最終回前、平野が警察に擦り寄っていたりして、佐々木蔵之介を逮捕するために警察も動くが、結果的には上に圧力がかかり、証拠を持っていると平野に言った山田キヌヲは殺されてしまう。それをやったのは中村ゆりのようだった。つまり、佐々木、平野、三浦友和の三つ巴の食い合いが始まっているわけだ。その中で、十分に戦える平野は、詐欺師としては一流になったということなのだろう。佐々木蔵之介と対峙するときの、特殊メイクにやる気を見せているのは、ドラマとしてなかなかの高揚感があった。

しかし、資金源があるにしろ、平野が50億を用意できるのは、夢物語な気もする。そして、この大掛かりな詐欺行為をしっかりとした参謀がいない中でやるのは、かなりの無理がある。「コンフィデンスマンJP」の仕掛けを見慣れてしまっている我々には、ちょっと、あり得ないですよね。まあ、コミック世界だからこれで良いのだろうが・・・。そう、ファンタジー臭が思いの外強いところがこのドラマの欠点ではある。

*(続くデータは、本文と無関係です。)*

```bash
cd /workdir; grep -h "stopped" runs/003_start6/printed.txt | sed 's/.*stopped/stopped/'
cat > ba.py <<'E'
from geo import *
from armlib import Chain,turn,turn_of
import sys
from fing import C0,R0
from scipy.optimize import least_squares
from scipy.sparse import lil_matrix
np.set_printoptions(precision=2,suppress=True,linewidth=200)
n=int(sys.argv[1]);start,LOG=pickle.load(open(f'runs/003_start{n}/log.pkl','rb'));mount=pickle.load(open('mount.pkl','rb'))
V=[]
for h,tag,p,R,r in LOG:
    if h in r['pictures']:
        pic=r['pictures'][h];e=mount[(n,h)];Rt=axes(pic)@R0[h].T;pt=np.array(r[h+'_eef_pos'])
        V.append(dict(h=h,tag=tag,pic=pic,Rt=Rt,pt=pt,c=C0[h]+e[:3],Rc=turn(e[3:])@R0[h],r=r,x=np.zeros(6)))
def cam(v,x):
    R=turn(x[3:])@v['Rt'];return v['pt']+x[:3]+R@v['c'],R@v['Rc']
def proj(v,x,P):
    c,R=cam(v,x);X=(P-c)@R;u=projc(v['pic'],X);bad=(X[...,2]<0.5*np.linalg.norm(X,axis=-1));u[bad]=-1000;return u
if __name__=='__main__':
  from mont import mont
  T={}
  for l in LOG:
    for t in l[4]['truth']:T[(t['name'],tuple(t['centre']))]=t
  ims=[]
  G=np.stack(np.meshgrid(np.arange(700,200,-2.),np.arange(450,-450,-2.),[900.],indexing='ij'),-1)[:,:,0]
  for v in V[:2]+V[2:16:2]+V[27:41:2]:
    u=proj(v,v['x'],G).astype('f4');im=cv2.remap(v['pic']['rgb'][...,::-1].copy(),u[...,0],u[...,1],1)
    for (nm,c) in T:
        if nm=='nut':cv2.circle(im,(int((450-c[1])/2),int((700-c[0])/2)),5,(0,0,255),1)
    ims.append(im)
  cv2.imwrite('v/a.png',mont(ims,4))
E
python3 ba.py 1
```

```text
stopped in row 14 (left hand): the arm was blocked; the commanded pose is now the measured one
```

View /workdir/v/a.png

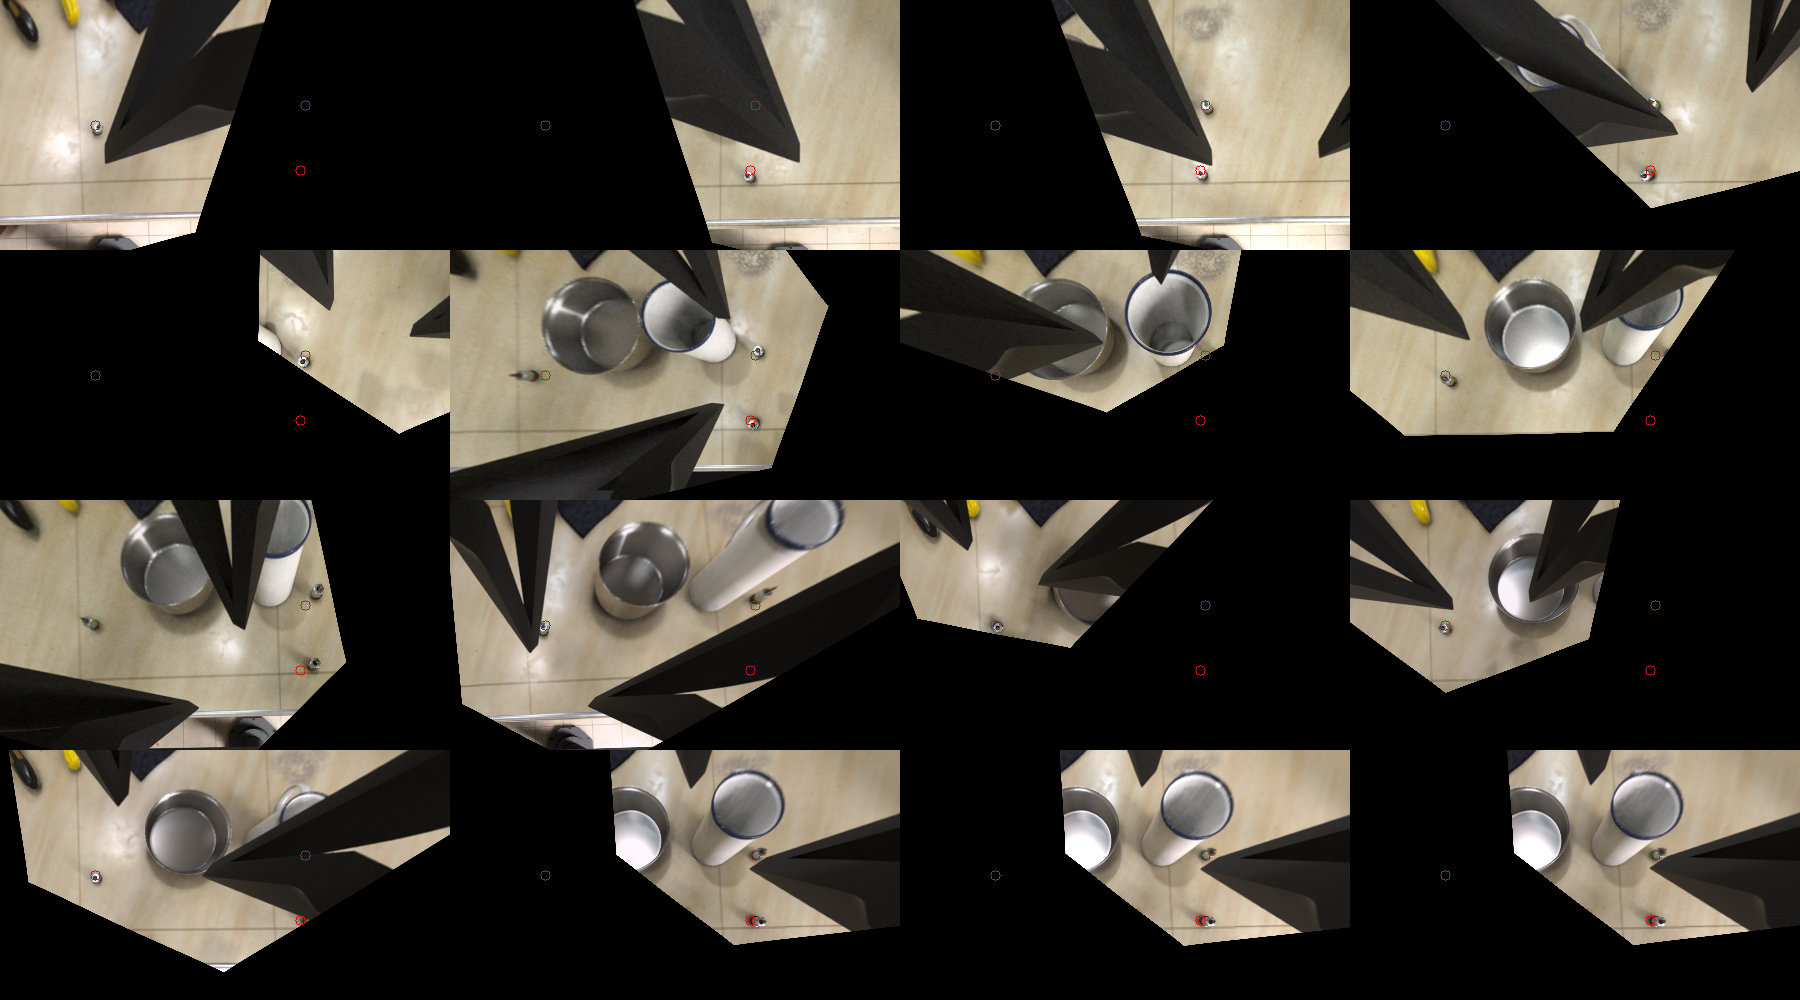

だが、佐々木と総理を狙う政治家役の秋山菜津子が、現金を前にほくそ笑む姿は、ファンタジーとは思えない。そう、今や日本は、兵器を買うために増税宣言しているが、その先に岸田文雄のこういう顔もあるかもしれないと思うのは私だけではないだろう。安倍、菅と、とんでもない輩が総理をやった後で、少しはマシな人間に見えた、岸田が一番糞だったという展開は、この詐欺師話に似ていたりもする・・・。本当に、この国策の裏には醜い銀行屋も絡んでいるのだろうか?

そして、最終回を前に黒島結菜が誘拐されてしまう。誰の仕業?佐々木?三浦?どちらにしての、所在の知れない平野を誘き出すための餌であるのだろう。感情的なものを餌にしてなんとかしようとするのは、あまり綺麗ではない。そういう意味では、ここに大御所たちの焦りみたいなものが見えてくる。

しかし、金が大きく動く向こうにいる男たちは、金に翻弄されている感が見えてくるのが面白い。佐々木蔵之介が欲しいのは大きな利権であり、その高揚感だけなのだろう。そう考えると、こういう金を回すだけのドラマにはあまりコクがない。彼らの生きる感情がスカスカに見えてくるからだ。だから、復讐というフォーカスだけに動く平野の描き方が大事なわけだ。彼が今回のラストで黒島を助けようと追う姿みたいなものが、最終回でどのように描かれていくのは楽しみなところ。

前半の最後の上海の件に対して、かなり面白い状況にはなっているが、世の中は食い合いであるというこの世界を描いて、ドラマとして我々に何を訴えたいのか?ラストシーンに何が見えてくるのか?そんな感じですかね?